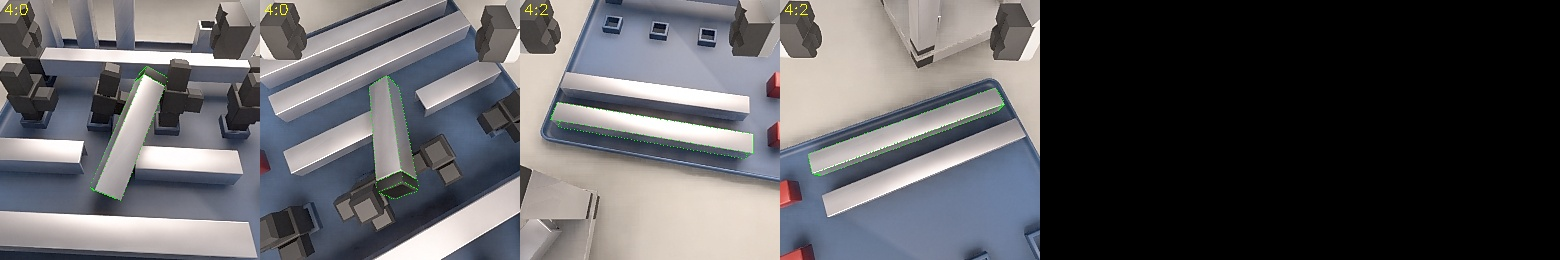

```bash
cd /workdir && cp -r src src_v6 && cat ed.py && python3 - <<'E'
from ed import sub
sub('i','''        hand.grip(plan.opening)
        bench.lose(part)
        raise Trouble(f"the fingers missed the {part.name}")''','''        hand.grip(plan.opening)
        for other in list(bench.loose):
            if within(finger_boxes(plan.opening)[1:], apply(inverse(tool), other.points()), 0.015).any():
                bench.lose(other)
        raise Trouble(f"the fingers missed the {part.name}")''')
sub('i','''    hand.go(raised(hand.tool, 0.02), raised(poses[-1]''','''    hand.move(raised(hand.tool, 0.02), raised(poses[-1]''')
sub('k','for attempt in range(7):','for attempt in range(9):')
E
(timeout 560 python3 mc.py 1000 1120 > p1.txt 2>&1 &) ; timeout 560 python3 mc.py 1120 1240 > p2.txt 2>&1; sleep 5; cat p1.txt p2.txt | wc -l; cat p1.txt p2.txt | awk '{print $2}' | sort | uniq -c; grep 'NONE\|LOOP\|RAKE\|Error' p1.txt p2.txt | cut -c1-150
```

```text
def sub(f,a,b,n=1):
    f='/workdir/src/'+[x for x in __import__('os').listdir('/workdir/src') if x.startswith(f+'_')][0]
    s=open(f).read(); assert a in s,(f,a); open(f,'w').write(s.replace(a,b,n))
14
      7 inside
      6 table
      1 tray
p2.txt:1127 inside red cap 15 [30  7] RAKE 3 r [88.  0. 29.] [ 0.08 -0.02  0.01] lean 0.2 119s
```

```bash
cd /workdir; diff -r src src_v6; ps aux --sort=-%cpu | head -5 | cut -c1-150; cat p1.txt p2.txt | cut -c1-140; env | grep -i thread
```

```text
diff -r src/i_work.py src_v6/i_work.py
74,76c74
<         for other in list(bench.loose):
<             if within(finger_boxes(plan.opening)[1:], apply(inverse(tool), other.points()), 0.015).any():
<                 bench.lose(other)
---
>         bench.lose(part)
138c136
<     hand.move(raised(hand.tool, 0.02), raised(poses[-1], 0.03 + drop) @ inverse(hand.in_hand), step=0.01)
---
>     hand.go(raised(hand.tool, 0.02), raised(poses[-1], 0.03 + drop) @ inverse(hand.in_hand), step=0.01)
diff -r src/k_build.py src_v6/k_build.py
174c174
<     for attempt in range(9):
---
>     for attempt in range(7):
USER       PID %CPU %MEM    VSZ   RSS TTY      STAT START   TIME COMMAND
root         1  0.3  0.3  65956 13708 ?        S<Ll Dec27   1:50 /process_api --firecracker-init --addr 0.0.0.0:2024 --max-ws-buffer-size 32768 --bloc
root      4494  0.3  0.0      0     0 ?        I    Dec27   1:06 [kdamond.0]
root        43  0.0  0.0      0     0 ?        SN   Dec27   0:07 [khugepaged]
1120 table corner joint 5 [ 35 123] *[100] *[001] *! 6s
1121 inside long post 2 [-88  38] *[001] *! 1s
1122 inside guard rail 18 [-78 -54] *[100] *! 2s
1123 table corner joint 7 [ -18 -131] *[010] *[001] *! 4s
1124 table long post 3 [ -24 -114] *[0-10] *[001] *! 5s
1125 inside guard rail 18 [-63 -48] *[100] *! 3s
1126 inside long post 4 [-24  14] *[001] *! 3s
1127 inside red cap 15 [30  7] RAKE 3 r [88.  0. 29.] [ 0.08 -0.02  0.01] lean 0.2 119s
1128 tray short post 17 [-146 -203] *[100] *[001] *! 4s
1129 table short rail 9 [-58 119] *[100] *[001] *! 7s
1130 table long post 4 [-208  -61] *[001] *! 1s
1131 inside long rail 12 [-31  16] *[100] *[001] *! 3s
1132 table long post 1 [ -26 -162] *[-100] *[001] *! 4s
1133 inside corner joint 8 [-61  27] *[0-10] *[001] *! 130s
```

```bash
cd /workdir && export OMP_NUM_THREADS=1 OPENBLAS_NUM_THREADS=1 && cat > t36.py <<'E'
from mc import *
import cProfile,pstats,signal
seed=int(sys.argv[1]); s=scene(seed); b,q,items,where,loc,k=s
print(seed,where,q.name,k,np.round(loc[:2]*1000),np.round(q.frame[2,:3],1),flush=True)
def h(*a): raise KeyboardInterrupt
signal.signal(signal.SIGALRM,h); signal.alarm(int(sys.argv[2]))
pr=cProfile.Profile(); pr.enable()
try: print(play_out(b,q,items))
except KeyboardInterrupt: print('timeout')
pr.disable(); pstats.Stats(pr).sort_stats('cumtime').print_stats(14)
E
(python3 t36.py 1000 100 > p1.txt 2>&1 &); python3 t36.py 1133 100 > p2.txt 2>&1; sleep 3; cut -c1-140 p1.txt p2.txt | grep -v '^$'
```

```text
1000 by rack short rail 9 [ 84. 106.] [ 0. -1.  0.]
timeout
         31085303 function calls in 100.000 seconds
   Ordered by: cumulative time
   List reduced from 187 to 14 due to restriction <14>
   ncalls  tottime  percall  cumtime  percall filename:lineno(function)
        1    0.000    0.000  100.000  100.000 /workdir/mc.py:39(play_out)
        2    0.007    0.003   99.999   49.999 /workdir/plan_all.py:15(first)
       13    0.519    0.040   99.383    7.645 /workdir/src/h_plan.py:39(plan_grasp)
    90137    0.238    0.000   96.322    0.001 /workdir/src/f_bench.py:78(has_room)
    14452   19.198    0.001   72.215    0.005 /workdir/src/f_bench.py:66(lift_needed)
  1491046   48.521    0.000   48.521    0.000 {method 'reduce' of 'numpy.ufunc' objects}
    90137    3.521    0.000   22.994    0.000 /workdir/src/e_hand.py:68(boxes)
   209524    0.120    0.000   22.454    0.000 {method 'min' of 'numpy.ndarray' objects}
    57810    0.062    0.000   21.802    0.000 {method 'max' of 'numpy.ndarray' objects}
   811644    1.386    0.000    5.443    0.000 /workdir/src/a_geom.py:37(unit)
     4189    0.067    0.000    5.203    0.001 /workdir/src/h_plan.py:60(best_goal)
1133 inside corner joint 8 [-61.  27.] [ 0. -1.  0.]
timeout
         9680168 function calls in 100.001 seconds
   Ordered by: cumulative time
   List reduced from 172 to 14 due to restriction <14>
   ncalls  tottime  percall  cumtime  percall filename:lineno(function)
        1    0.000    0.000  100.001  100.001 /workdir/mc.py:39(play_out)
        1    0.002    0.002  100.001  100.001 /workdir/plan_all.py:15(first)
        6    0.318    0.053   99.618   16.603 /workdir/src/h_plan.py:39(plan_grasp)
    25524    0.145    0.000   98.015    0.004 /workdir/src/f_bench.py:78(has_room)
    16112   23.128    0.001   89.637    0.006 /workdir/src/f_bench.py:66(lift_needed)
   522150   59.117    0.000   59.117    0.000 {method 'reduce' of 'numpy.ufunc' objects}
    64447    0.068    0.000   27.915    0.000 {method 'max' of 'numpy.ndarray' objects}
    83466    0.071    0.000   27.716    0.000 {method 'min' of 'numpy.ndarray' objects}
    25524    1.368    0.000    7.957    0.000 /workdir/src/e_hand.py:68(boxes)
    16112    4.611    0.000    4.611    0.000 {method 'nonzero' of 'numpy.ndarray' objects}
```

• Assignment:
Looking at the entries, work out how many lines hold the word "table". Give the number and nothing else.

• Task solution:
7